You’ve Just Sold Your Business for Millions. Now What?

·6 min read
Man walking through a complicated maze.
Man walking through a complicated maze. Getty Images

For the past three years, I’ve helped approximately 20 business owners develop a financial plan for their wealth after selling a business. It may seem paradoxical, but I’ve found that managing their wealth after the sale is often more complex than while they were running their businesses. They often have several million dollars to manage, and if a major mistake is made, there’s no time to fix it.

Some business owners don’t see it that way. They are ready to ease off the gas and foresee part of their retirement overseeing their money. I even had one recently say, “If I’m selling my business, why do I still need a financial adviser to help manage my affairs in retirement?”

On the surface, it’s a good question. But for the first 10 years after selling a business or medical practice, many owners face some key financial decisions about health care, charitable giving and simply how to use their newfound freedom wisely.

In addition to providing solid financial advice, an adviser can act as a coach to help the new retiree enjoy his or her life. For those who are selling, here are a few recommendations to consider:

Evaluate All Your Health Care Options

Many owners exit their business well before being eligible for Medicare at age 65. Prior to retiring, many either receive coverage through a company-sponsored plan or get it through a spouse’s employment at another company. If they are younger than 65, they won’t qualify for Medicare and need to seek insurance on the open market — which often can cost tens of thousands of dollars annually for them and their spouse.

Working with a team of experts, including insurance brokers, a financial adviser can help them find comprehensive health insurance at an affordable price. For example, I work with a client whose beloved wife has Type 1 diabetes and other health concerns. As a result, the couple have expensive prescriptions and specific doctors and hospitals that are providing the care she needs.

To find the best care at the lowest cost, I connected them with a health insurance broker to analyze their options, making sure her medical benefits included her exact prescriptions and doctors. After that, we were able to forecast the costs using their new medical plans to project their retirement cashflows. They are entering retirement knowing that she will be able to continue the wonderful care she's received without having to change providers.

Maximize Income from the Business Sale

Many owners generate enough profit from their sale to live off the cash for several years. And many have accumulated a large amount of savings in their retirement accounts.
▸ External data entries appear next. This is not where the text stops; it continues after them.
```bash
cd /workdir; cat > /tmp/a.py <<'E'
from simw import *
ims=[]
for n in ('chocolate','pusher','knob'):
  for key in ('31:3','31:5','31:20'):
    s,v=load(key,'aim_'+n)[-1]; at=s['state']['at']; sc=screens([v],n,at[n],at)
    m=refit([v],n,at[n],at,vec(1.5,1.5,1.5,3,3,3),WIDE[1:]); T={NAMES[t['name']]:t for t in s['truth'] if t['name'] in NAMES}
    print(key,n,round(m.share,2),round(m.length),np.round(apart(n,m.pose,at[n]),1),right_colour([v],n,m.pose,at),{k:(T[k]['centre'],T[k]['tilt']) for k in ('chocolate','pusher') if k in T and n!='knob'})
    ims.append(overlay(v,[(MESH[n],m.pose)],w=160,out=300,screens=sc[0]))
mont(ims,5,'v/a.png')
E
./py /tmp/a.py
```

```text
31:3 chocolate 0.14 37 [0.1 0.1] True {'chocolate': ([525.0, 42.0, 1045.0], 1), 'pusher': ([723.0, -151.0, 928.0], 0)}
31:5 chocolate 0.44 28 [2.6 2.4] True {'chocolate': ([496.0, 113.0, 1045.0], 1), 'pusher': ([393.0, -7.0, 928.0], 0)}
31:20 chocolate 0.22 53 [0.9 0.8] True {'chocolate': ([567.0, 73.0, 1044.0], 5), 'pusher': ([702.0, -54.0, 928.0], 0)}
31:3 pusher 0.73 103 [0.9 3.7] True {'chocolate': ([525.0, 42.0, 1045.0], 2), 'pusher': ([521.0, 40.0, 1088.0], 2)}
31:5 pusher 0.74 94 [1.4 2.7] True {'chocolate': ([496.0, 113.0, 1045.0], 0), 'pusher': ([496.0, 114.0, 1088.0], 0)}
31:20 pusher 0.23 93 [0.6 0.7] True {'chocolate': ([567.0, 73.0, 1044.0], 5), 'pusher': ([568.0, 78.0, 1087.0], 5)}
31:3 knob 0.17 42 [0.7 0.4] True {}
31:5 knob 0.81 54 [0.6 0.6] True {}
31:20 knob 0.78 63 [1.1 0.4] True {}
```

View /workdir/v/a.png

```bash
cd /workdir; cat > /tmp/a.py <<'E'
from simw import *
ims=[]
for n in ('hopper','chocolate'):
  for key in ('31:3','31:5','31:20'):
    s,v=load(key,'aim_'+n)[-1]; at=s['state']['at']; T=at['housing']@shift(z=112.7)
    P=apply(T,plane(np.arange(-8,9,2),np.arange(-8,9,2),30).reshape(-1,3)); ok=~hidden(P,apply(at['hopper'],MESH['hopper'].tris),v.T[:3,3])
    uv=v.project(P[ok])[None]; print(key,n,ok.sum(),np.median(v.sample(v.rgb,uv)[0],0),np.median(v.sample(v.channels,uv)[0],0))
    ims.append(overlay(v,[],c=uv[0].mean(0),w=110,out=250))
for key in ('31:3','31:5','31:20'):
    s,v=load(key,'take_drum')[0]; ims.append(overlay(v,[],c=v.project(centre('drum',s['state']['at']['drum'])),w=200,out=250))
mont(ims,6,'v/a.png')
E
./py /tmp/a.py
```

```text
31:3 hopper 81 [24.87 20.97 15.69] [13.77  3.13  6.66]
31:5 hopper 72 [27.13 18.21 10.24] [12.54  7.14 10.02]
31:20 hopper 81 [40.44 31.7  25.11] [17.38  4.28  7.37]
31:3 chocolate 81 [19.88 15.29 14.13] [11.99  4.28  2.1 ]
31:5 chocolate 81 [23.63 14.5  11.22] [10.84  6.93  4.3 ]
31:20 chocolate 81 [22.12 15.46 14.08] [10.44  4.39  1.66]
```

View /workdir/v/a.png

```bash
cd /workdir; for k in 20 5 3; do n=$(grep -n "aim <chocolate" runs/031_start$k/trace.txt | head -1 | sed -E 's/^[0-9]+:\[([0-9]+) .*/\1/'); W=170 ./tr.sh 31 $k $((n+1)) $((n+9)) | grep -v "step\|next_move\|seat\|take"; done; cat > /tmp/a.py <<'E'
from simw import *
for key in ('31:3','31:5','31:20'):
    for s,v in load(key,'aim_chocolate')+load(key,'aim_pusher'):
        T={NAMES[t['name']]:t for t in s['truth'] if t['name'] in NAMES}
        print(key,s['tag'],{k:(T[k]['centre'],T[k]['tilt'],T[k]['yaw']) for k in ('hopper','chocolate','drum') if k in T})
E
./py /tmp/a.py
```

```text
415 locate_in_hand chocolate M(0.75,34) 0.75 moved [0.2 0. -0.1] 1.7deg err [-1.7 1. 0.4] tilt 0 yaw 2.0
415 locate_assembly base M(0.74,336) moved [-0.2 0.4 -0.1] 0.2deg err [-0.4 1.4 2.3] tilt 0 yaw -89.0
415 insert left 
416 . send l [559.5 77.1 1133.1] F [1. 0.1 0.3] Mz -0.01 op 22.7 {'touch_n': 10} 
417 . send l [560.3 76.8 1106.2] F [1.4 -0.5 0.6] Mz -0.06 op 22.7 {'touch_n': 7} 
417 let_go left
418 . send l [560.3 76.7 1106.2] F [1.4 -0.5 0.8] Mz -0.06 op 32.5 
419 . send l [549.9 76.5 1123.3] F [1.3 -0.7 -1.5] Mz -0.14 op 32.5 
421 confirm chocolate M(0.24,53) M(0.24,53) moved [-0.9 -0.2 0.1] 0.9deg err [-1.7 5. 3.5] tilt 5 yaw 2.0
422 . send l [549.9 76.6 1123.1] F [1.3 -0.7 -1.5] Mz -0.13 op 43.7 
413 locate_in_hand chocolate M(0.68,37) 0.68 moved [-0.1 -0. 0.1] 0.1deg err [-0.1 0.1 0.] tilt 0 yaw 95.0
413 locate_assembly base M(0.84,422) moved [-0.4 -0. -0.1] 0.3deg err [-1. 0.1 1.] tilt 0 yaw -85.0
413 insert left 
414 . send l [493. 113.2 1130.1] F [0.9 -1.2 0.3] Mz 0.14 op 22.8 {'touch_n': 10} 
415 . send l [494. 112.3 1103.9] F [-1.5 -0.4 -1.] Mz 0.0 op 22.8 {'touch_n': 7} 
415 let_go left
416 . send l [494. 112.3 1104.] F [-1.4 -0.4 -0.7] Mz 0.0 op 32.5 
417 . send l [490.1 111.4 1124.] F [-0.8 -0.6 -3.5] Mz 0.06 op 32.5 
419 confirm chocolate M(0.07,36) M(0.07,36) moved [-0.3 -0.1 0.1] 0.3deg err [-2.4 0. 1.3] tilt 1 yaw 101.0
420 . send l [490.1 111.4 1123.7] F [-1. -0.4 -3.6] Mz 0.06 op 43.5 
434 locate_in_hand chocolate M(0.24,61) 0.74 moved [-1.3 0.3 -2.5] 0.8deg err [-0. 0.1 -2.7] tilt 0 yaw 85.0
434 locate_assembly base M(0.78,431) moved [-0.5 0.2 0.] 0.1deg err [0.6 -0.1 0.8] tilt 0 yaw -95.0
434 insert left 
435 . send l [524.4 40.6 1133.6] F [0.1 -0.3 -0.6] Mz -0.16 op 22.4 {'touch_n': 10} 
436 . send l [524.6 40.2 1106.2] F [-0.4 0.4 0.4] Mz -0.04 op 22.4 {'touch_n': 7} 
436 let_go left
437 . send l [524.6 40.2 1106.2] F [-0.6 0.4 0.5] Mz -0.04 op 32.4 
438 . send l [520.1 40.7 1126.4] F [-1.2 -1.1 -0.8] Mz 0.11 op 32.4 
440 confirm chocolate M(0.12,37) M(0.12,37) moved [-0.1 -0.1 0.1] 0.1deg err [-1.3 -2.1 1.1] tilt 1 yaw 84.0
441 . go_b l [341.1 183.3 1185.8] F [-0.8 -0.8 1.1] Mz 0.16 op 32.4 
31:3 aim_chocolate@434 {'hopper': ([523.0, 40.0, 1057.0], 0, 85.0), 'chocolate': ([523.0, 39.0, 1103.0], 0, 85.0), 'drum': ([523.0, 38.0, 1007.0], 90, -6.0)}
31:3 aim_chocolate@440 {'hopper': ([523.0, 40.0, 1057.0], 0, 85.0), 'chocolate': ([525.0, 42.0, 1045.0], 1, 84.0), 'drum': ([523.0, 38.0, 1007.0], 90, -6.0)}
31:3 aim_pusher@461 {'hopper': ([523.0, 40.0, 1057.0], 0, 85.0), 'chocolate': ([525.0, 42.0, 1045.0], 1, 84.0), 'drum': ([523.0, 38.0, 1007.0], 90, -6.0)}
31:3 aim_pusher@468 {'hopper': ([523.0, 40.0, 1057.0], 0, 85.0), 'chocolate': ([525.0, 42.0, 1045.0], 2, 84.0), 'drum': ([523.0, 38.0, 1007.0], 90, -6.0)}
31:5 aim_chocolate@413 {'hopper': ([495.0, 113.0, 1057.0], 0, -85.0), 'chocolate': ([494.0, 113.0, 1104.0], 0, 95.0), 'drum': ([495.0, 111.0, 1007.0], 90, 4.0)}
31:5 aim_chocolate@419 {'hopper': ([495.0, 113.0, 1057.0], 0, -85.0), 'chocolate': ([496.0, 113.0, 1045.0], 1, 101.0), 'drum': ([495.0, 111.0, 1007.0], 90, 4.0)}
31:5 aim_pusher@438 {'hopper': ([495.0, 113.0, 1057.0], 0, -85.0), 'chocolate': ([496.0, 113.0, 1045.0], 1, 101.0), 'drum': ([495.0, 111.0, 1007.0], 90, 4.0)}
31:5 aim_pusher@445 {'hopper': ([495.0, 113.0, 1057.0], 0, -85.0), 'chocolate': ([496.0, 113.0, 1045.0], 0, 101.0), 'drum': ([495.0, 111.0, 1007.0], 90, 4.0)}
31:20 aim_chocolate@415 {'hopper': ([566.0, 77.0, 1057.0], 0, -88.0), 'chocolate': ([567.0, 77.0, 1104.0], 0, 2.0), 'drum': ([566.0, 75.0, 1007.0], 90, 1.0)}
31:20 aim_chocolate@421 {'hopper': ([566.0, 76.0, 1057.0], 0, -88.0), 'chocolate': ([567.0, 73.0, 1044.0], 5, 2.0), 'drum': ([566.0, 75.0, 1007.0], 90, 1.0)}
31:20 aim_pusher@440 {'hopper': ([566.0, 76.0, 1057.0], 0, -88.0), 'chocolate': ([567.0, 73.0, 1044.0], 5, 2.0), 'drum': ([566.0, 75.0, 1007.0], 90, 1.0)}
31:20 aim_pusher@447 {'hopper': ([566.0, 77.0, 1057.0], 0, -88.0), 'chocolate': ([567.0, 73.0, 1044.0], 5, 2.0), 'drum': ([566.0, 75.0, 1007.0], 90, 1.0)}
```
One post-sale strategy I implement often is to convert a significant amount of money in pre-tax accounts to Roth IRAs. For example, one client recently sold his dental practice at age 62 for a substantial amount of money, enabling him to live on the after-tax proceeds for almost 10 years.

During those 10 years, we converted enough money into Roth IRAs each year to stay below the higher income tax brackets. As a result, he accumulated about $1.5 million in his Roth IRA by age 72.

Set up a Charitable Donation Giving Strategy – and Involve Your Family

As the stock market has soared, many business owners have seen their portfolios grow exponentially over the past 10 years, making it the perfect vehicle for a long-term charitable giving strategy.

Here’s a great example. For many clients in the year the owner sells the business, we establish a Donor Advised Fund that earmarks charitable contributions for several years. Using a strategy called “charitable bunching,” the owner makes a significant donation in the year of the sale.

This donation – often in the hundreds of thousands of dollars ­– is more beneficial during the year of sale because it offsets ordinary income taxes from the sale. For example, a person who would normally contribute $30,000 each year to nonprofits will make a significant dent in their taxes for many years by donating $300,000 in the first year.

At the same time, this former owner began to share his values with and provide lessons to younger generations by involving his family in the charitable giving process. Every December, he allows each grandchild to give $1,000 from his DAF to a charity of their choice. Through this strategy, they've been able to spend quality time with the grandkids, while leaving a legacy shaped by their ethics and love of family.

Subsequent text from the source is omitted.